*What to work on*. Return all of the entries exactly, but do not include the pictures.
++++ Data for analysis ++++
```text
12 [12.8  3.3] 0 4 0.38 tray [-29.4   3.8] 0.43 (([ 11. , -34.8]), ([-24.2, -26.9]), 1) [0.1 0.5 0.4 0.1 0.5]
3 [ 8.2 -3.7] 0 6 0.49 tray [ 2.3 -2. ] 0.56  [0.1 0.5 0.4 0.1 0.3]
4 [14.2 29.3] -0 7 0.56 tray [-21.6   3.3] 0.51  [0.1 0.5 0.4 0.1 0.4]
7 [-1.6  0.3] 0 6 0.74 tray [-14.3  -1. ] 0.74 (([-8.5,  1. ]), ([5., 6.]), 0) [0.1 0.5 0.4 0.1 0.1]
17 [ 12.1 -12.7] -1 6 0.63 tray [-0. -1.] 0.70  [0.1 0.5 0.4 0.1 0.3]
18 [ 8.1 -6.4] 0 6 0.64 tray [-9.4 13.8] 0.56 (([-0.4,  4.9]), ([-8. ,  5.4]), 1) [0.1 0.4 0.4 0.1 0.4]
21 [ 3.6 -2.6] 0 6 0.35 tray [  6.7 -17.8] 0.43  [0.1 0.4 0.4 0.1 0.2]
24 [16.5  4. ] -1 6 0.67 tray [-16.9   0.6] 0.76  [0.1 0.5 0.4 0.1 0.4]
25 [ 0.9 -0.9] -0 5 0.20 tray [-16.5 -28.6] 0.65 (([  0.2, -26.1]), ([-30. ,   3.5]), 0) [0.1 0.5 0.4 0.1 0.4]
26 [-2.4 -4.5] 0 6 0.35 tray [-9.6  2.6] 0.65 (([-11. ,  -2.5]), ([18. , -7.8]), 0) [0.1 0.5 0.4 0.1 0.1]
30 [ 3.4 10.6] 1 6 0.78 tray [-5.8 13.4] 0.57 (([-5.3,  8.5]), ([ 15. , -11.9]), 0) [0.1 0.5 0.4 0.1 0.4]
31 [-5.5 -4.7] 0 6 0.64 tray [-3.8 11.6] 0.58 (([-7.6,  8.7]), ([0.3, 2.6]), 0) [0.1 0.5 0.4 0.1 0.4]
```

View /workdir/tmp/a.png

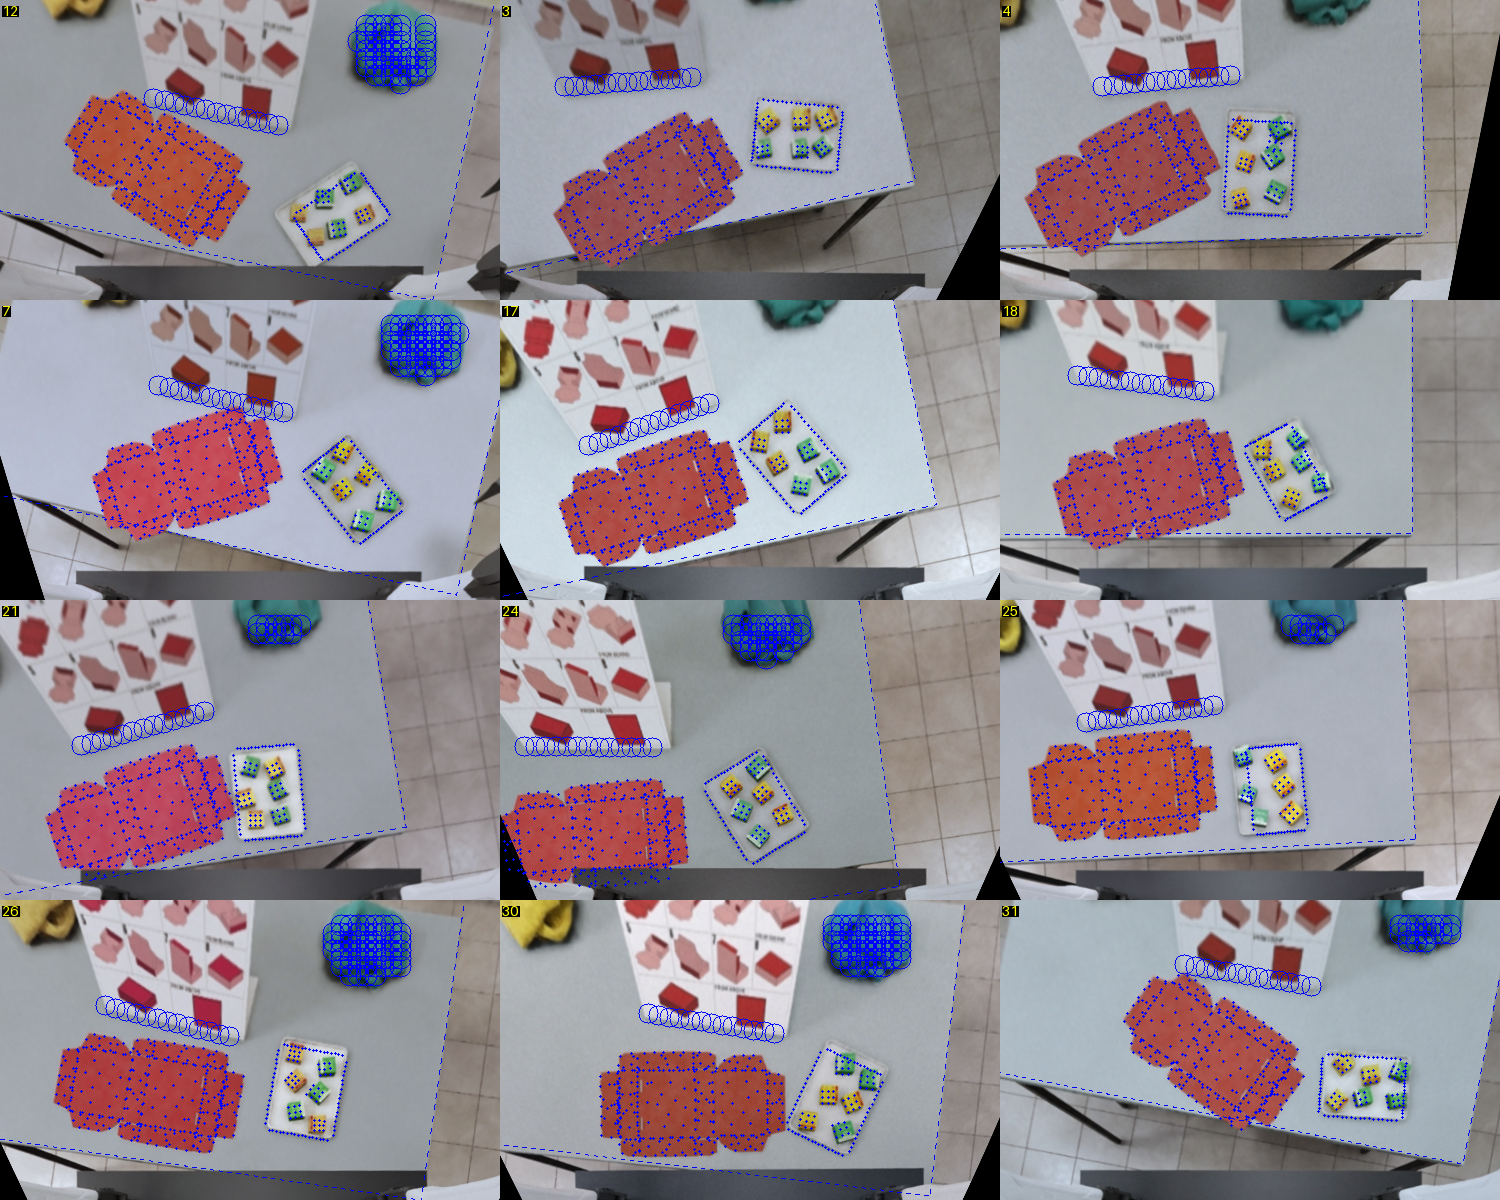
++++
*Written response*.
```text
12 [12.8  3.3] 0 4 0.38 tray [-29.4   3.8] 0.43 (([ 11. , -34.8]), ([-24.2, -26.9]), 1) [0.1 0.5 0.4 0.1 0.5]
3 [ 8.2 -3.7] 0 6 0.49 tray [ 2.3 -2. ] 0.56  [0.1 0.5 0.4 0.1 0.3]
4 [14.2 29.3] -0 7 0.56 tray [-21.6   3.3] 0.51  [0.1 0.5 0.4 0.1 0.4]
7 [-1.6  0.3] 0 6 0.74 tray [-14.3  -1. ] 0.74 (([-8.5,  1. ]), ([5., 6.]), 0) [0.1 0.5 0.4 0.1 0.1]
17 [ 12.1 -12.7] -1 6 0.63 tray [-0. -1.] 0.70  [0.1 0.5 0.4 0.1 0.3]
18 [ 8.1 -6.4] 0 6 0.64 tray [-9.4 13.8] 0.56 (([-0.4,  4.9]), ([-8. ,  5.4]), 1) [0.1 0.4 0.4 0.1 0.4]
21 [ 3.6 -2.6] 0 6 0.35 tray [  6.7 -17.8] 0.43  [0.1 0.4 0.4 0.1 0.2]
24 [16.5  4. ] -1 6 0.67 tray [-16.9   0.6] 0.76  [0.1 0.5 0.4 0.1 0.4]
25 [ 0.9 -0.9] -0 5 0.20 tray [-16.5 -28.6] 0.65 (([  0.2, -26.1]), ([-30. ,   3.5]), 0) [0.1 0.5 0.4 0.1 0.4]
26 [-2.4 -4.5] 0 6 0.35 tray [-9.6  2.6] 0.65 (([-11. ,  -2.5]), ([18. , -7.8]), 0) [0.1 0.5 0.4 0.1 0.1]
30 [ 3.4 10.6] 1 6 0.78 tray [-5.8 13.4] 0.57 (([-5.3,  8.5]), ([ 15. , -11.9]), 0) [0.1 0.5 0.4 0.1 0.4]
31 [-5.5 -4.7] 0 6 0.64 tray [-3.8 11.6] 0.58 (([-7.6,  8.7]), ([0.3, 2.6]), 0) [0.1 0.5 0.4 0.1 0.4]
```

View /workdir/tmp/a.png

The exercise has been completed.